Skip the feature checklist and answer one question first: what's actually leaking money? If it's lost leads and slow follow-up, you want a CRM-first tool (Pipedrive, HubSpot). If it's chaos across jobs, you want a platform (Buildertrend, BuildBook, Contractor Foreman). If it's labor cost, start with Workyard.

Then filter by trade and size:

  • Roofing, siding, restoration: JobNimbus, full stop. The insurance and measurement integrations save real hours.
  • Custom home builders, remodelers: BuildBook for value, Buildertrend when you outgrow it.
  • Service trades (plumbing, HVAC, electrical): a simple pipeline like Pipedrive plus your existing scheduling tool.
  • Commercial GCs above $10M: Procore, and budget for onboarding.
  • Tight budget, want everything: Contractor Foreman.

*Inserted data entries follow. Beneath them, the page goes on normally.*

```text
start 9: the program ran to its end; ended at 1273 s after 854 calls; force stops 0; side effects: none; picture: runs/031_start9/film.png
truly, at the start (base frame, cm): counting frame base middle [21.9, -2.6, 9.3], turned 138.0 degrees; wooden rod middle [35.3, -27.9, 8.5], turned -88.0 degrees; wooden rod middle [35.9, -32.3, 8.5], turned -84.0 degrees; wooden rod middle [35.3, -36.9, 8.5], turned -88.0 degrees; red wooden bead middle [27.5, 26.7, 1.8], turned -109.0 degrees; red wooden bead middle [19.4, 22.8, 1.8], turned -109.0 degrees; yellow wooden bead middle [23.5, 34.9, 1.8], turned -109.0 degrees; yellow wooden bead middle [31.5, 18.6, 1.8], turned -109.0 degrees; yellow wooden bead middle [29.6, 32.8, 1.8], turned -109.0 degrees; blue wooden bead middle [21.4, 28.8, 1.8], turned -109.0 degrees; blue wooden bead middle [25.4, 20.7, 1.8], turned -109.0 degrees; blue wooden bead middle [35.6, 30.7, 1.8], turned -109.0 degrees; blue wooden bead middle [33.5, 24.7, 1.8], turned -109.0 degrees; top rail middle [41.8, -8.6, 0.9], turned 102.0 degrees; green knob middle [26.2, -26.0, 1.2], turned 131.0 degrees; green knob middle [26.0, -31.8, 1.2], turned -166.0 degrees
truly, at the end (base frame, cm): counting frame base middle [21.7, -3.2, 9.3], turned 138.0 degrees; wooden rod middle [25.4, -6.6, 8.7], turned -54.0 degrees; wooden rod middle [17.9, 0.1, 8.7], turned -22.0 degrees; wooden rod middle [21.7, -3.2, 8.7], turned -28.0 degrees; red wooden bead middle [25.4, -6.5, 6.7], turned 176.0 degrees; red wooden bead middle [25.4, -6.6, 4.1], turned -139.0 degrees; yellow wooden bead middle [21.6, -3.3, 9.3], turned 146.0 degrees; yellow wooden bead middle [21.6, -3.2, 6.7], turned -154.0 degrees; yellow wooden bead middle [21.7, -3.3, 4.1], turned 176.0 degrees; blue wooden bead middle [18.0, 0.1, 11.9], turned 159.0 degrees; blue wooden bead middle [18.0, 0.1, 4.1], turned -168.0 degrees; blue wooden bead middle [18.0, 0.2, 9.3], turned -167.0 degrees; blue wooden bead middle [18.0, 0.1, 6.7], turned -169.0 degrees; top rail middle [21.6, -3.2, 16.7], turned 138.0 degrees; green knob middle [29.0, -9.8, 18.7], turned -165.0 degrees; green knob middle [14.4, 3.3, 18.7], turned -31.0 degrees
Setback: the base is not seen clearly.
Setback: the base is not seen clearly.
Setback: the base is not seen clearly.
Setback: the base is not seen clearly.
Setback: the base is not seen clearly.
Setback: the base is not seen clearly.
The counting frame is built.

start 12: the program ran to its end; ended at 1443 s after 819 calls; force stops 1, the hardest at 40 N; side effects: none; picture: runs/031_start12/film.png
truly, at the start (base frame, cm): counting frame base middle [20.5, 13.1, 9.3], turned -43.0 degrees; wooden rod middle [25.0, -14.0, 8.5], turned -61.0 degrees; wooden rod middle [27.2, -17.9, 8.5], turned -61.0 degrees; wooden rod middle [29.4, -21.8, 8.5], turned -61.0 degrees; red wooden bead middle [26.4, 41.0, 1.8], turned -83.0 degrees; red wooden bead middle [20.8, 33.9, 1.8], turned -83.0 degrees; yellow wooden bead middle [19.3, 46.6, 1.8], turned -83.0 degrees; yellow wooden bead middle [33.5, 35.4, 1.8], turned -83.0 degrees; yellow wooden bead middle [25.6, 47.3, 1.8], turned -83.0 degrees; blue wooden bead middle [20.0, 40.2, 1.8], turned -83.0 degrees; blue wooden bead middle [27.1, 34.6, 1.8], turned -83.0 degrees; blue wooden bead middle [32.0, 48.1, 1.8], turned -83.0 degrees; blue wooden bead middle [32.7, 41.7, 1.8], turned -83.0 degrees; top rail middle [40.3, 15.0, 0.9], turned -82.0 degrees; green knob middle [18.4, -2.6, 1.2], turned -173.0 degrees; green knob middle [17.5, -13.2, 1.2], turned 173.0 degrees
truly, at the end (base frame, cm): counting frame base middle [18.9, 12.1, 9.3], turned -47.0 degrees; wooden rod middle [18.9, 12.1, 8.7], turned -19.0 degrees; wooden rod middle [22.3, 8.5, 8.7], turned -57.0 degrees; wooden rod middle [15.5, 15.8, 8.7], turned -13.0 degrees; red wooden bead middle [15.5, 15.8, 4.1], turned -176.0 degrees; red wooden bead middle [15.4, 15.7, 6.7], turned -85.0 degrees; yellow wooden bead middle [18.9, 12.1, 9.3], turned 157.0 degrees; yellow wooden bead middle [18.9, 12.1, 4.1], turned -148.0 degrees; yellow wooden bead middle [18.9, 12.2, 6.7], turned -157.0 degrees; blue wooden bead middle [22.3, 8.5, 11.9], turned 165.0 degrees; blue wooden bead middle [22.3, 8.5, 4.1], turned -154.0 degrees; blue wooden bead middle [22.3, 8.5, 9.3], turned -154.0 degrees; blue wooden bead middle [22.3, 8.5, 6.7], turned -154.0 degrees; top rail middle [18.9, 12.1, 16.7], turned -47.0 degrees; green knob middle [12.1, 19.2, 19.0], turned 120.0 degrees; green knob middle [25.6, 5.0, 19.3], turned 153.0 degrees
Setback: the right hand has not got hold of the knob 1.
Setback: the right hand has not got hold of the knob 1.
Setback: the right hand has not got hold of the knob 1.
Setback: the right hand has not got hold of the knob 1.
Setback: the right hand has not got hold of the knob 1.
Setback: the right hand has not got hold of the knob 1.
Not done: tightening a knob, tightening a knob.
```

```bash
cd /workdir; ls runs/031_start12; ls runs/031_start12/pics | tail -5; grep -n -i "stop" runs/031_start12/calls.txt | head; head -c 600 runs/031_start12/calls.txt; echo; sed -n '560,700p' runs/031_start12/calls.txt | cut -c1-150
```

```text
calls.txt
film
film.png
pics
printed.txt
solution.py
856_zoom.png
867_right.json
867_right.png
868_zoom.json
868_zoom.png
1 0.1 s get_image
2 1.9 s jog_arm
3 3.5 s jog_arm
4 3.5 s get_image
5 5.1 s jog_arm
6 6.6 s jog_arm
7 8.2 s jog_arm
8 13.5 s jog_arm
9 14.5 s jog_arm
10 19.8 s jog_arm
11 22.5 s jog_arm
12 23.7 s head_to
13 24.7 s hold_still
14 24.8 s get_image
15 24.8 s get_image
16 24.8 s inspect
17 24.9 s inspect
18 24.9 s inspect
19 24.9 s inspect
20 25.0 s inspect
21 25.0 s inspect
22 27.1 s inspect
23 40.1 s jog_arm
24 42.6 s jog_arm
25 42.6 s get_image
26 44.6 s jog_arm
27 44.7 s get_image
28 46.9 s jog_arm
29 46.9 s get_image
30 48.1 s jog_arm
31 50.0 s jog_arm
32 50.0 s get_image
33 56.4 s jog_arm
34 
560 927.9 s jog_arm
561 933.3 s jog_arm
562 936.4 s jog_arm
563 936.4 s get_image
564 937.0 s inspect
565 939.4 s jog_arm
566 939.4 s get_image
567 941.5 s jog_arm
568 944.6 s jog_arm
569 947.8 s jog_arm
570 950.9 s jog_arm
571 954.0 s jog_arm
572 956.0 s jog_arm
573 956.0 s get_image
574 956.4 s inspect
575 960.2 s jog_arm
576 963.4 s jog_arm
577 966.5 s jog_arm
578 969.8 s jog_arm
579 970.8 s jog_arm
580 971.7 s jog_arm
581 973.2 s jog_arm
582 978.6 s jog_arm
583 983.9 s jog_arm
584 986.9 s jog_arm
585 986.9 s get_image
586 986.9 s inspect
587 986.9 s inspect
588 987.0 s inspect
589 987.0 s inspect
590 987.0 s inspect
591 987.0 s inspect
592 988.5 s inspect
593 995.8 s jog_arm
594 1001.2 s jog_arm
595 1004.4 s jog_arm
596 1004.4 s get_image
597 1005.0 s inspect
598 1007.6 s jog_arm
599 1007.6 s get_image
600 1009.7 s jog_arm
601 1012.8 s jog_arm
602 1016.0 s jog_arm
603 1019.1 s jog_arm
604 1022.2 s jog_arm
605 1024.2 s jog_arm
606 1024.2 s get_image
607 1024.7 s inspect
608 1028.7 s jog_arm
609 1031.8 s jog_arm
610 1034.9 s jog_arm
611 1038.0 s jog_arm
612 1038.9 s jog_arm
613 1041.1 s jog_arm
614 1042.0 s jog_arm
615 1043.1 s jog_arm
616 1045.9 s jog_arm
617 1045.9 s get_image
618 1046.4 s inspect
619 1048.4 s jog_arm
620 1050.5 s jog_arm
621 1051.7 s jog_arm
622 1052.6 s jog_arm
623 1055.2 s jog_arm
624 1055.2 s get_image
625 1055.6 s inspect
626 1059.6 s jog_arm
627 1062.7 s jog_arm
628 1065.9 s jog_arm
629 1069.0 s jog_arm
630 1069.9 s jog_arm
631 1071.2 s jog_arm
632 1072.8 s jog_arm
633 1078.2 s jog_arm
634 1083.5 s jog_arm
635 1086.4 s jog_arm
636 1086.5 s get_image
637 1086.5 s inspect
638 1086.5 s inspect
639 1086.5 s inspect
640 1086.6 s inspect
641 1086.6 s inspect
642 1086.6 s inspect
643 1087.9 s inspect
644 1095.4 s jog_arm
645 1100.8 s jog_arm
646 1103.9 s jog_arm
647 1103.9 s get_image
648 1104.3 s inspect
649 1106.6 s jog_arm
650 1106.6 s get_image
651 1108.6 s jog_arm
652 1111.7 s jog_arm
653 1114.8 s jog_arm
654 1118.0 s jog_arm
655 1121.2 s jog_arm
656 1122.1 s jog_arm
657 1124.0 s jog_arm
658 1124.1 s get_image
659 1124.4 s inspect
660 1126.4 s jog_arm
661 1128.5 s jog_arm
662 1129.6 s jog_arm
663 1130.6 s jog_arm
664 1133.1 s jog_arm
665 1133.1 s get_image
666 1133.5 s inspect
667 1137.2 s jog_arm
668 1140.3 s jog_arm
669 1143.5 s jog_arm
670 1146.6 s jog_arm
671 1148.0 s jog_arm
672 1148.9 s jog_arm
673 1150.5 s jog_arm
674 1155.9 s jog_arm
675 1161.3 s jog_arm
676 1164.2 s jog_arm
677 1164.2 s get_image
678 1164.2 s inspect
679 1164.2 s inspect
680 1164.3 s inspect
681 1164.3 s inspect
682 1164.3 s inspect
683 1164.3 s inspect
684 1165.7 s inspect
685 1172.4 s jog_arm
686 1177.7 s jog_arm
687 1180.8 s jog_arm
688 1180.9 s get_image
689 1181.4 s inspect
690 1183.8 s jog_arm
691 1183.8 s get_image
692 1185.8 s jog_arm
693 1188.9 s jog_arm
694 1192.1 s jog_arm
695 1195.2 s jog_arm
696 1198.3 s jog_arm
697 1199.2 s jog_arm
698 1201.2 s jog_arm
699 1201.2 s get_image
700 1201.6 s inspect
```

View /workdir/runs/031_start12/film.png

Last rule: run a real trial with real lead data and your two slowest steps. The CRM that wins is the one your crew opens on a Tuesday morning, not the one with the longest feature list. Before you commit, Dupple X is a low-risk way to test AI-assisted follow-up and proposal drafting against whichever platform you pick. Start a yearly trial here.

FAQ

What is the best CRM for a small construction company?

For most small companies it comes down to trade. Roofing and exterior contractors should start with JobNimbus. Residential builders and remodelers get the best value from BuildBook at $79/month. If you mainly need to stop losing leads and already have project tools, Pipedrive at $14/user/month is the cleanest and cheapest entry point.

How much does construction CRM software cost?

It ranges widely in 2026. A pure sales CRM like Pipedrive starts at $14/user/month and HubSpot's CRM is free. Trade platforms like BuildBook run $79 to $249/month, JobNimbus lands around $350 to $620/month for a small crew once add-ons are included, Buildertrend quotes roughly $400 to $1,100/month, and Procore runs $4,500 to $60,000+/year depending on your construction volume.

Do I need a construction-specific CRM or will a general one work?

If your only goal is managing leads and follow-up, a general CRM like Pipedrive or HubSpot works fine and costs less. You need a construction-specific tool when you want estimating, job scheduling, change orders, selections, or insurance claim tracking living in the same place as your pipeline. Most growing builders end up wanting that integration.

Is JobNimbus only for roofing?

No, but it's clearly best there. JobNimbus works for any contractor that runs jobs through a pipeline, and siding, gutter, and general restoration trades fit naturally. The insurance claim tracking and aerial measurement integrations are tuned for exterior work, so a plumber or interior remodeler wouldn't use half of what they're paying for.

What's the cheapest construction CRM with project management included?

Contractor Foreman at $49/month is the budget pick that still bundles estimating, invoicing, CRM, time tracking, and a client portal. BuildBook at $79/month annually is the next step up with a more polished client experience. Both undercut Buildertrend and Procore by a wide margin while covering the essentials a small contractor needs.

Can I run lead generation and a CRM in the same tool?

Partly. HubSpot comes closest, since its free CRM pairs with real marketing and inbound tooling. Most trade platforms focus on managing leads after they arrive, not generating them. For active outreach and prospecting you'll usually add dedicated tools, which I cover in the best AI sales tools guide, and feed those leads into whichever CRM you choose.